Finalmente Melbourne arriva all’orizzonte. La frizione non ne vuole sapere di collaborare così decidiamo di arrivare il più vicino possibile ad uno dei parenti per poi farci trainare a casa. Ogni semaforo diventa un’agonia e, come se non bastasse, troviamo anche il modo di sbagliare strada. Presto siamo nel bel mezzo del traffico natalizio così, appena trovato un grosso parcheggio, ci infiliamo in volata e chiamiamo il parentado. In mezz’oretta mio zio viene a prenderci e dopo poco il furgone è parcheggiato al sicuro di fronte casa. Natale e capodanno vengono trascorsi tra una cotoletta, un piatto di pasta e ore e ore sotto il furgone. Chi mi segue da lungo tempo sa che non mi spaventano lavori di meccanica e, questa volta, avevo anche l’aiuto di James, cugino acquisito, che nei suoi anni d’oro passava i week-end a smontare e rimontare la propria macchina.

Prima di tutto era partito il cilindro secondario della frizione… introvabile un pezzo di ricambio per un veicolo di 30 anni fa. Alla fine si era rotto solo un anello di gomma, così cerca che ti ricerca, un commesso di Bunnings (la maggiore catena australiana del fai-da-te) ci porta una scatola di rimasugli e pezzetti sparsi e ci dice: “se lo trovate è vostro”. In pochi minuti trovo qualcosa di adatto e il problema si risolve senza spendere un centesimo!

Così, preso il furgone, lo testiamo in giro per la città. Ma qualcosa stava andando storto: acceleravo ma il motore andava su di giri senza che la macchina si muovesse… era partito anche il disco della frizione.
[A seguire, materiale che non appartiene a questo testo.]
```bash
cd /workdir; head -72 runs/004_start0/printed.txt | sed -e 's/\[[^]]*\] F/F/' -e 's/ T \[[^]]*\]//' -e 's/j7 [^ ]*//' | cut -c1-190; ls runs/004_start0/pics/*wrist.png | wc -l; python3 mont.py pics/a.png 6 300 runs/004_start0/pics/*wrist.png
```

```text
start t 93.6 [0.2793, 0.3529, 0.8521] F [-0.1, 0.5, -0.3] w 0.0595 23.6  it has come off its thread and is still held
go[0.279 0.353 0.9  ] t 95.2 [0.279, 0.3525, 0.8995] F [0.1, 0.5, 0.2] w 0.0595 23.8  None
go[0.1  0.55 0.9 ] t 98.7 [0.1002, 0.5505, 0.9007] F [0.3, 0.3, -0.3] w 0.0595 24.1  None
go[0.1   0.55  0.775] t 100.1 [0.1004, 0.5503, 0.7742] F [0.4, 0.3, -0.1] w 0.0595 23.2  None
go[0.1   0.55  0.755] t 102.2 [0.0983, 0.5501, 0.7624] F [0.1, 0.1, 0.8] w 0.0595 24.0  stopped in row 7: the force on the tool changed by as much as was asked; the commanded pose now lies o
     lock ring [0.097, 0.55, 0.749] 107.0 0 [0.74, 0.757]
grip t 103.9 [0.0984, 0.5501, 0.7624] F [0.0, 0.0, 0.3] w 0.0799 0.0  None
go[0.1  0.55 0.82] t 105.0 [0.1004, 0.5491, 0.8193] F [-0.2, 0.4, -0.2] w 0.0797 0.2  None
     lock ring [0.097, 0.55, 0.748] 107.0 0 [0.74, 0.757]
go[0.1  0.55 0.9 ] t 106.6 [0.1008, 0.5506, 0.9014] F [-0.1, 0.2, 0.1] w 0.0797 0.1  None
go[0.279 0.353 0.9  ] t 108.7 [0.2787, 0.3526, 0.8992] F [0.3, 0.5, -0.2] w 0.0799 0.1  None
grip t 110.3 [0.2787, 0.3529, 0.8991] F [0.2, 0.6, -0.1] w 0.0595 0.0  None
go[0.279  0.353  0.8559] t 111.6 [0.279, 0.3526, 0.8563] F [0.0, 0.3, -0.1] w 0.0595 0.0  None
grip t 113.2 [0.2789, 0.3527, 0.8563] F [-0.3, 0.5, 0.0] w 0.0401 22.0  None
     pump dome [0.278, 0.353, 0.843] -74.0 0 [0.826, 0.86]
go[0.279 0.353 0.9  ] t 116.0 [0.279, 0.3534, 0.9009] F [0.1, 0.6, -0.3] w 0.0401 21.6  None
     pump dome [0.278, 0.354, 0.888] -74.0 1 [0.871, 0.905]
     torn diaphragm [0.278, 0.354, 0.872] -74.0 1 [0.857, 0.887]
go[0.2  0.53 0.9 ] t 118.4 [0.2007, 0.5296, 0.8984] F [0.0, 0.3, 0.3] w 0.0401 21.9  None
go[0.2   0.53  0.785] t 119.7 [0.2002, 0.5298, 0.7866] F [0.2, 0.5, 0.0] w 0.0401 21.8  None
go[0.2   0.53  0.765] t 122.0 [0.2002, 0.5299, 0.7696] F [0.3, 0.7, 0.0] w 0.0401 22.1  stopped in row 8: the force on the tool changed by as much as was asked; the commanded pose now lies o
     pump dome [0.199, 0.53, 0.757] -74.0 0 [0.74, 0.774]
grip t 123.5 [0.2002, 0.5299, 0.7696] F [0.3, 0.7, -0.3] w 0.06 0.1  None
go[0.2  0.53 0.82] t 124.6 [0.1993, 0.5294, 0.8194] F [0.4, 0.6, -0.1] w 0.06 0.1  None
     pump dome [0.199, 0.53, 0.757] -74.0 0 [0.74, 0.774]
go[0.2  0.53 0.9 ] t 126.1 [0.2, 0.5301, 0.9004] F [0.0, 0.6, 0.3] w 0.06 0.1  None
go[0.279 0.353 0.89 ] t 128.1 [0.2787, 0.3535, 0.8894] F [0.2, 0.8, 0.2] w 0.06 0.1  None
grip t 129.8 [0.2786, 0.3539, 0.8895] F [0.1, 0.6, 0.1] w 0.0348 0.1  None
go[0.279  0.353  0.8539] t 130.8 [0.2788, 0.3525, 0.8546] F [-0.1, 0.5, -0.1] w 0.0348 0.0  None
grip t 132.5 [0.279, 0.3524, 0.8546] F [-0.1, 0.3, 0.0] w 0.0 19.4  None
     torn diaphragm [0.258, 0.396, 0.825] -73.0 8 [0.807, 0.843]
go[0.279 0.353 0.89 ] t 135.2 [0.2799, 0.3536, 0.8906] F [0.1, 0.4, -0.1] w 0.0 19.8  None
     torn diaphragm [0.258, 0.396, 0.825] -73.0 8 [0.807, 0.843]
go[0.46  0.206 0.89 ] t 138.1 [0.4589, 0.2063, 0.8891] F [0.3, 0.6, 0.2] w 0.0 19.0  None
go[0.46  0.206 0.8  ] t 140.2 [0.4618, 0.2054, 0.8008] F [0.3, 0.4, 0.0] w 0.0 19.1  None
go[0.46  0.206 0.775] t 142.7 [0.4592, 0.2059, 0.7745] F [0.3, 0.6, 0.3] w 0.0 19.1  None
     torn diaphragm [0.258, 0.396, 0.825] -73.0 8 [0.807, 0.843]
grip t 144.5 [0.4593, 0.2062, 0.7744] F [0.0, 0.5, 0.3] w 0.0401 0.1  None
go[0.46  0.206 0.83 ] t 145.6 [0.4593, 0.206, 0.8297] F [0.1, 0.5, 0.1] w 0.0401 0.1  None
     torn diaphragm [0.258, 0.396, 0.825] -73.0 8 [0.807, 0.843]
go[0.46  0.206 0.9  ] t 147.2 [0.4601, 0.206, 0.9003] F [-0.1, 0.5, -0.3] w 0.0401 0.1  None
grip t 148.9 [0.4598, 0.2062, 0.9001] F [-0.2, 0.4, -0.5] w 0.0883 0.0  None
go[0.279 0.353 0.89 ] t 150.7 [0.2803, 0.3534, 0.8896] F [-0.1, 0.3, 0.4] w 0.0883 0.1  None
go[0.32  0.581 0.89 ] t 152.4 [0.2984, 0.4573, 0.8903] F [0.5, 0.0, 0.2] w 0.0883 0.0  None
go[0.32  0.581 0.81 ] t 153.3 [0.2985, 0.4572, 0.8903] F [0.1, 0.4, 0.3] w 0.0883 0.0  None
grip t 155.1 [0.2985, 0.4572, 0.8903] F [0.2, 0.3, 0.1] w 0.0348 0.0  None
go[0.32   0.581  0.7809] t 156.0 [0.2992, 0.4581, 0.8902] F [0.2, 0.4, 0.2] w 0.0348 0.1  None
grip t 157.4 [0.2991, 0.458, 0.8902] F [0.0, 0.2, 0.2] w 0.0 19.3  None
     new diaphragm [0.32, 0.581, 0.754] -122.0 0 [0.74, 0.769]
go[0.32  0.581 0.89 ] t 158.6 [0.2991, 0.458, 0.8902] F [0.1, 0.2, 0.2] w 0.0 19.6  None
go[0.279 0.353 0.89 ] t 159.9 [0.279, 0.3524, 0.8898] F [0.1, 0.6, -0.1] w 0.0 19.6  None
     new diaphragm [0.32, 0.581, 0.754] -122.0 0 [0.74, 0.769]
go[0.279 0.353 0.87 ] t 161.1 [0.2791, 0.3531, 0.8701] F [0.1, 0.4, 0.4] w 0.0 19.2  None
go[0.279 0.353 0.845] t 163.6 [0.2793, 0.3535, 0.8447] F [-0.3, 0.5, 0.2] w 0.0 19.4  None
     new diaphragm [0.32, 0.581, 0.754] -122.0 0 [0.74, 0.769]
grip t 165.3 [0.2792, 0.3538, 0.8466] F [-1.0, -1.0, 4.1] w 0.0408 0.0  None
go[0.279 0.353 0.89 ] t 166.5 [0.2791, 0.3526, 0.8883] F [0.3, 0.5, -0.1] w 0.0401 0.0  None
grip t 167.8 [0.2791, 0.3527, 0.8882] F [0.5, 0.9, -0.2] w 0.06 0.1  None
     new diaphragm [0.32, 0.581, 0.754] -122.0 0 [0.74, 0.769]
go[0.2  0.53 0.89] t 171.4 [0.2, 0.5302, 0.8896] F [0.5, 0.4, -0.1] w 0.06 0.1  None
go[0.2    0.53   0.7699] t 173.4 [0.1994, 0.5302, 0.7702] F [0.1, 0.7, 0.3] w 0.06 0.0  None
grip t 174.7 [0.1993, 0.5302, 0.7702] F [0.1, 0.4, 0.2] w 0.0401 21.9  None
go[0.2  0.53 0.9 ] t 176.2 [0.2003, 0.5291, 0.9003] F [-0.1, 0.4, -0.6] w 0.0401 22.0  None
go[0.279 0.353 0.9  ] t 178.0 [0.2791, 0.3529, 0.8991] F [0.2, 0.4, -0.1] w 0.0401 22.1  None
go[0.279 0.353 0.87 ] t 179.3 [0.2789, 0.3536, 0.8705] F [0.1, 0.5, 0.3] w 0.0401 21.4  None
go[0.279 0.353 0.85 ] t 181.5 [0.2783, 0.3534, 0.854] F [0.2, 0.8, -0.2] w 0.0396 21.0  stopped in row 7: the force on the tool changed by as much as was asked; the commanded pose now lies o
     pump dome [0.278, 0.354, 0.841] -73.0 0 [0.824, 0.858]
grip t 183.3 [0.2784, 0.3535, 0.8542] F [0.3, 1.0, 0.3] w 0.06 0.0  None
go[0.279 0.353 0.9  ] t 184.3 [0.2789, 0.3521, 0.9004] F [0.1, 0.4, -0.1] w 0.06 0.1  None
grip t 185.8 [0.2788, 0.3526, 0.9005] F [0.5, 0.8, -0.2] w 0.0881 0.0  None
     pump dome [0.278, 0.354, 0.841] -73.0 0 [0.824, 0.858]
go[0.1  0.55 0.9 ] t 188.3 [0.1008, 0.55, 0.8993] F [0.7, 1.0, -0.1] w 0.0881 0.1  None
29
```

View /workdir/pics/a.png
Ordiniamo il pezzo a Repco (nota catena di ricambi per auto), e il commesso per chissà quale motivo ci dice un prezzo di 50 dollari inferiore a quello di listino (160). La politica del negozio è di rispettare sempre il primo prezzo detto, così ci portiamo a casa un kit completo per appena 110 dollari! Quando smontiamo la frizione (cosa tra l’altro per niente difficile), troviamo un lato del disco totalmente mancante, più altre parti consunte all’inverosimile. Capiamo che arrivare fino a Melbourne è stato un vero miracolo!

Qualche altra spesuccia per stare più tranquilli (olio motore, olio cambio, filtro olio, tubi dell’acqua nuovi e liquido radiatore) ed ecco che il nostro furgone è di nuovo pronto a partire. Dati gli eventi è stato ribattezzato amichevolmente “phurgone”.

Poi è il momento degli interni. Metto la tappezzeria nuova e trasformo un divano letto in un letto a due piazze, sotto il quale scorrono i cassetti (al momento scatole) con il nostro guardaroba. James ci presta un frigo portatile e il fornellino, mia cugina Betta ci presta il pentolame e, finalmente, siamo pronti per ripartire alla volta di Avoca per continuare a lavorare nella vineria! C’era qualche intenzione di andare in Tasmania, ma di fronte a un guadagno sicuro la scelta è facile da prendere!

Il traffico di Melbourne non è proprio facile da affrontare col phurgone, visto che tutti sfrecciano a destra e a sinistra mentre il vecchietto stenta a raggiungere i 60 km/h in un minuto e mezzo. I suoi 54 cavalli si devono essere trasformati in ciuchini con gli anni. Ma abbiamo la nostra vettura e, per ora, funziona!

Ad Avoca troviamo posto nel campeggio: 140 dollari a settimana per un bel posto al sole, ma i bagni sono nuovi, c’è l’acqua calda e c’è anche una cucina e la lavanderia. A lavoro ci accolgono a braccia aperte e, mentre io vengo spostato in vineria per lavare le taniche d’acciaio, Amélie continua il lavoro sulla catena di imbottigliamento. Tutto sembrava andare per il verso giusto ma venerdì Ame torna con una notizia che sconvolge gli equilibri, qualcosa di difficile da accettare, qualcosa che porterà presto conseguenze: vogliono che lavori solo due giorni a settimana.